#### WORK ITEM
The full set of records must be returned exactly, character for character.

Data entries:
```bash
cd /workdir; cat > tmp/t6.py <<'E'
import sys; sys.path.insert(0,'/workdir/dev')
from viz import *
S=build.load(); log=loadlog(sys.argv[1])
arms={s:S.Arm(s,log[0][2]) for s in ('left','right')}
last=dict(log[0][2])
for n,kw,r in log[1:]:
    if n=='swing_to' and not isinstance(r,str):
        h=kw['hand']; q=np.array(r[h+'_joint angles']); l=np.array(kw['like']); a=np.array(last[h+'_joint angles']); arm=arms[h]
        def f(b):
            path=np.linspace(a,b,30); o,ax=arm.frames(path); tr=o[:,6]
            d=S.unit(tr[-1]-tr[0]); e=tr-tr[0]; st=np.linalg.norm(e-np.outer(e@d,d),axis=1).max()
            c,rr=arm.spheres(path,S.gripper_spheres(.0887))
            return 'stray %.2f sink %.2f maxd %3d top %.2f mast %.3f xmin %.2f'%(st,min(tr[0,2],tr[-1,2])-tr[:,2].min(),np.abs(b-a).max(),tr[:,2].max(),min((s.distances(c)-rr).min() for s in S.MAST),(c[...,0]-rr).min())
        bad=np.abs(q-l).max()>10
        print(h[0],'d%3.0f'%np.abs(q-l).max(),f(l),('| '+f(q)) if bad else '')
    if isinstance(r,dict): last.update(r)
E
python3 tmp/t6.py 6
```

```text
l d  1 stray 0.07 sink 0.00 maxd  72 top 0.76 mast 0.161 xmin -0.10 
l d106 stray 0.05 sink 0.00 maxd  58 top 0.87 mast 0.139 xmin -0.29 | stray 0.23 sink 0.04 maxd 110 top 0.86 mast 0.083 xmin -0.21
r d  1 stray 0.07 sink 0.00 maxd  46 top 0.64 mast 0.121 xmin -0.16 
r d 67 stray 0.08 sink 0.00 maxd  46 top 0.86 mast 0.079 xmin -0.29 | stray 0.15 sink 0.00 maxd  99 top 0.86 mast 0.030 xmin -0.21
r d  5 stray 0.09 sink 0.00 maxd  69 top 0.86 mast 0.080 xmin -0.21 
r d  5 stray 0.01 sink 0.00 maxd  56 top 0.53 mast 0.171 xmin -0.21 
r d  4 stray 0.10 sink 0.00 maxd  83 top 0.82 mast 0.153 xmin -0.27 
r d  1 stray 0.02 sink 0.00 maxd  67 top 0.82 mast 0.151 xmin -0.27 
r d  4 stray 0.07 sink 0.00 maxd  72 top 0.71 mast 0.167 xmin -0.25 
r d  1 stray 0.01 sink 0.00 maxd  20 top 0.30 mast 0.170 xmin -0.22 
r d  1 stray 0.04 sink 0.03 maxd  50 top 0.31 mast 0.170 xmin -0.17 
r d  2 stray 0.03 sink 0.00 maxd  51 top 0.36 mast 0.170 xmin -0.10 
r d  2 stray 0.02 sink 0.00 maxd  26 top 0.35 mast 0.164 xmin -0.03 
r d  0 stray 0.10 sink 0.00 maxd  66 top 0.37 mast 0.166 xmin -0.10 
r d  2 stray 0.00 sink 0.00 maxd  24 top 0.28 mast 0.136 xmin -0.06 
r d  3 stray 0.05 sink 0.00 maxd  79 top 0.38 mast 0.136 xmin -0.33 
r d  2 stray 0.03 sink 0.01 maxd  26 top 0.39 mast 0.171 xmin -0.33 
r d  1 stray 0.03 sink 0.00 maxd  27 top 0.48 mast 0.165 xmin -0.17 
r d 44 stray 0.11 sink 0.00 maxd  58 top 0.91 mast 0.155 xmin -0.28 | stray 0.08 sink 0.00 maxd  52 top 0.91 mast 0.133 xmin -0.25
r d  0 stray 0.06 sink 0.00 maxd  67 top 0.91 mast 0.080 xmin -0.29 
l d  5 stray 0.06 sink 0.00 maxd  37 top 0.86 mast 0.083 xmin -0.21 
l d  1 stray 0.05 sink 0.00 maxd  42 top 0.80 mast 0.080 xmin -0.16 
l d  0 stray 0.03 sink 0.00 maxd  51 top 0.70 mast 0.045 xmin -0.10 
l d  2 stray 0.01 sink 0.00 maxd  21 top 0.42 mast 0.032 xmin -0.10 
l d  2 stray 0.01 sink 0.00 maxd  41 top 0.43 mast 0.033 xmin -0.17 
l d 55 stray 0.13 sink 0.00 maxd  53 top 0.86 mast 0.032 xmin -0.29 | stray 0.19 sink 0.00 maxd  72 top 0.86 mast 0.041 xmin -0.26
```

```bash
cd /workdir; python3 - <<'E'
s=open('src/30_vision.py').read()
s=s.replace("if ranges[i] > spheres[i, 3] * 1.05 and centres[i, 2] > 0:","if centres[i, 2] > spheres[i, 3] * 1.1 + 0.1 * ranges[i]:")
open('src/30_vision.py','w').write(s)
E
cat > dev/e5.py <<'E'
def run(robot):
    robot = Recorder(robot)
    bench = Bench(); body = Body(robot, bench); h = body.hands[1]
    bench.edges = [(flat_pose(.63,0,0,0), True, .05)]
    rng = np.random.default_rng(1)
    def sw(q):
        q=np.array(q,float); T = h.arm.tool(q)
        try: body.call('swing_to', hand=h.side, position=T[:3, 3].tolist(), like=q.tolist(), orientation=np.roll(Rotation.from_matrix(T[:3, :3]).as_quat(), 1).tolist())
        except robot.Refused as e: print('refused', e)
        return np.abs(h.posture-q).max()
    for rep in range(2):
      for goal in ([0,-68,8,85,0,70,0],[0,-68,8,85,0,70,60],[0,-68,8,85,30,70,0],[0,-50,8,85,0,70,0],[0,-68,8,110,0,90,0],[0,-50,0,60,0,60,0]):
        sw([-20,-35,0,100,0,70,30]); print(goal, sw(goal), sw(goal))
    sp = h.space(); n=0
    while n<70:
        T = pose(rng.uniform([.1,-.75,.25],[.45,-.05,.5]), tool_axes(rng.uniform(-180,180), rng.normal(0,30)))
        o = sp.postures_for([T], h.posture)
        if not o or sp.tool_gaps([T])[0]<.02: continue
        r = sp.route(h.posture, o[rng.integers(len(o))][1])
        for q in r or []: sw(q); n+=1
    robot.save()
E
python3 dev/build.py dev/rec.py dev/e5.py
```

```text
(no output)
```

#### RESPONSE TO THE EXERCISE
```bash
cd /workdir; cat > tmp/t6.py <<'E'
import sys; sys.path.insert(0,'/workdir/dev')
from viz import *
S=build.load(); log=loadlog(sys.argv[1])
arms={s:S.Arm(s,log[0][2]) for s in ('left','right')}
last=dict(log[0][2])
for n,kw,r in log[1:]:
    if n=='swing_to' and not isinstance(r,str):
        h=kw['hand']; q=np.array(r[h+'_joint angles']); l=np.array(kw['like']); a=np.array(last[h+'_joint angles']); arm=arms[h]
        def f(b):
            path=np.linspace(a,b,30); o,ax=arm.frames(path); tr=o[:,6]
            d=S.unit(tr[-1]-tr[0]); e=tr-tr[0]; st=np.linalg.norm(e-np.outer(e@d,d),axis=1).max()
            c,rr=arm.spheres(path,S.gripper_spheres(.0887))
            return 'stray %.2f sink %.2f maxd %3d top %.2f mast %.3f xmin %.2f'%(st,min(tr[0,2],tr[-1,2])-tr[:,2].min(),np.abs(b-a).max(),tr[:,2].max(),min((s.distances(c)-rr).min() for s in S.MAST),(c[...,0]-rr).min())
        bad=np.abs(q-l).max()>10
        print(h[0],'d%3.0f'%np.abs(q-l).max(),f(l),('| '+f(q)) if bad else '')
    if isinstance(r,dict): last.update(r)
E
python3 tmp/t6.py 6
```

```text
l d  1 stray 0.07 sink 0.00 maxd  72 top 0.76 mast 0.161 xmin -0.10 
l d106 stray 0.05 sink 0.00 maxd  58 top 0.87 mast 0.139 xmin -0.29 | stray 0.23 sink 0.04 maxd 110 top 0.86 mast 0.083 xmin -0.21
r d  1 stray 0.07 sink 0.00 maxd  46 top 0.64 mast 0.121 xmin -0.16 
r d 67 stray 0.08 sink 0.00 maxd  46 top 0.86 mast 0.079 xmin -0.29 | stray 0.15 sink 0.00 maxd  99 top 0.86 mast 0.030 xmin -0.21
r d  5 stray 0.09 sink 0.00 maxd  69 top 0.86 mast 0.080 xmin -0.21 
r d  5 stray 0.01 sink 0.00 maxd  56 top 0.53 mast 0.171 xmin -0.21 
r d  4 stray 0.10 sink 0.00 maxd  83 top 0.82 mast 0.153 xmin -0.27 
r d  1 stray 0.02 sink 0.00 maxd  67 top 0.82 mast 0.151 xmin -0.27 
r d  4 stray 0.07 sink 0.00 maxd  72 top 0.71 mast 0.167 xmin -0.25 
r d  1 stray 0.01 sink 0.00 maxd  20 top 0.30 mast 0.170 xmin -0.22 
r d  1 stray 0.04 sink 0.03 maxd  50 top 0.31 mast 0.170 xmin -0.17 
r d  2 stray 0.03 sink 0.00 maxd  51 top 0.36 mast 0.170 xmin -0.10 
r d  2 stray 0.02 sink 0.00 maxd  26 top 0.35 mast 0.164 xmin -0.03 
r d  0 stray 0.10 sink 0.00 maxd  66 top 0.37 mast 0.166 xmin -0.10 
r d  2 stray 0.00 sink 0.00 maxd  24 top 0.28 mast 0.136 xmin -0.06 
r d  3 stray 0.05 sink 0.00 maxd  79 top 0.38 mast 0.136 xmin -0.33 
r d  2 stray 0.03 sink 0.01 maxd  26 top 0.39 mast 0.171 xmin -0.33 
r d  1 stray 0.03 sink 0.00 maxd  27 top 0.48 mast 0.165 xmin -0.17 
r d 44 stray 0.11 sink 0.00 maxd  58 top 0.91 mast 0.155 xmin -0.28 | stray 0.08 sink 0.00 maxd  52 top 0.91 mast 0.133 xmin -0.25
r d  0 stray 0.06 sink 0.00 maxd  67 top 0.91 mast 0.080 xmin -0.29 
l d  5 stray 0.06 sink 0.00 maxd  37 top 0.86 mast 0.083 xmin -0.21 
l d  1 stray 0.05 sink 0.00 maxd  42 top 0.80 mast 0.080 xmin -0.16 
l d  0 stray 0.03 sink 0.00 maxd  51 top 0.70 mast 0.045 xmin -0.10 
l d  2 stray 0.01 sink 0.00 maxd  21 top 0.42 mast 0.032 xmin -0.10 
l d  2 stray 0.01 sink 0.00 maxd  41 top 0.43 mast 0.033 xmin -0.17 
l d 55 stray 0.13 sink 0.00 maxd  53 top 0.86 mast 0.032 xmin -0.29 | stray 0.19 sink 0.00 maxd  72 top 0.86 mast 0.041 xmin -0.26
```

```bash
cd /workdir; python3 - <<'E'
s=open('src/30_vision.py').read()
s=s.replace("if ranges[i] > spheres[i, 3] * 1.05 and centres[i, 2] > 0:","if centres[i, 2] > spheres[i, 3] * 1.1 + 0.1 * ranges[i]:")
open('src/30_vision.py','w').write(s)
E
cat > dev/e5.py <<'E'
def run(robot):
    robot = Recorder(robot)
    bench = Bench(); body = Body(robot, bench); h = body.hands[1]
    bench.edges = [(flat_pose(.63,0,0,0), True, .05)]
    rng = np.random.default_rng(1)
    def sw(q):
        q=np.array(q,float); T = h.arm.tool(q)
        try: body.call('swing_to', hand=h.side, position=T[:3, 3].tolist(), like=q.tolist(), orientation=np.roll(Rotation.from_matrix(T[:3, :3]).as_quat(), 1).tolist())
        except robot.Refused as e: print('refused', e)
        return np.abs(h.posture-q).max()
    for rep in range(2):
      for goal in ([0,-68,8,85,0,70,0],[0,-68,8,85,0,70,60],[0,-68,8,85,30,70,0],[0,-50,8,85,0,70,0],[0,-68,8,110,0,90,0],[0,-50,0,60,0,60,0]):
        sw([-20,-35,0,100,0,70,30]); print(goal, sw(goal), sw(goal))
    sp = h.space(); n=0
    while n<70:
        T = pose(rng.uniform([.1,-.75,.25],[.45,-.05,.5]), tool_axes(rng.uniform(-180,180), rng.normal(0,30)))
        o = sp.postures_for([T], h.posture)
        if not o or sp.tool_gaps([T])[0]<.02: continue
        r = sp.route(h.posture, o[rng.integers(len(o))][1])
        for q in r or []: sw(q); n+=1
    robot.save()
E
python3 dev/build.py dev/rec.py dev/e5.py
```

```text
(no output)
```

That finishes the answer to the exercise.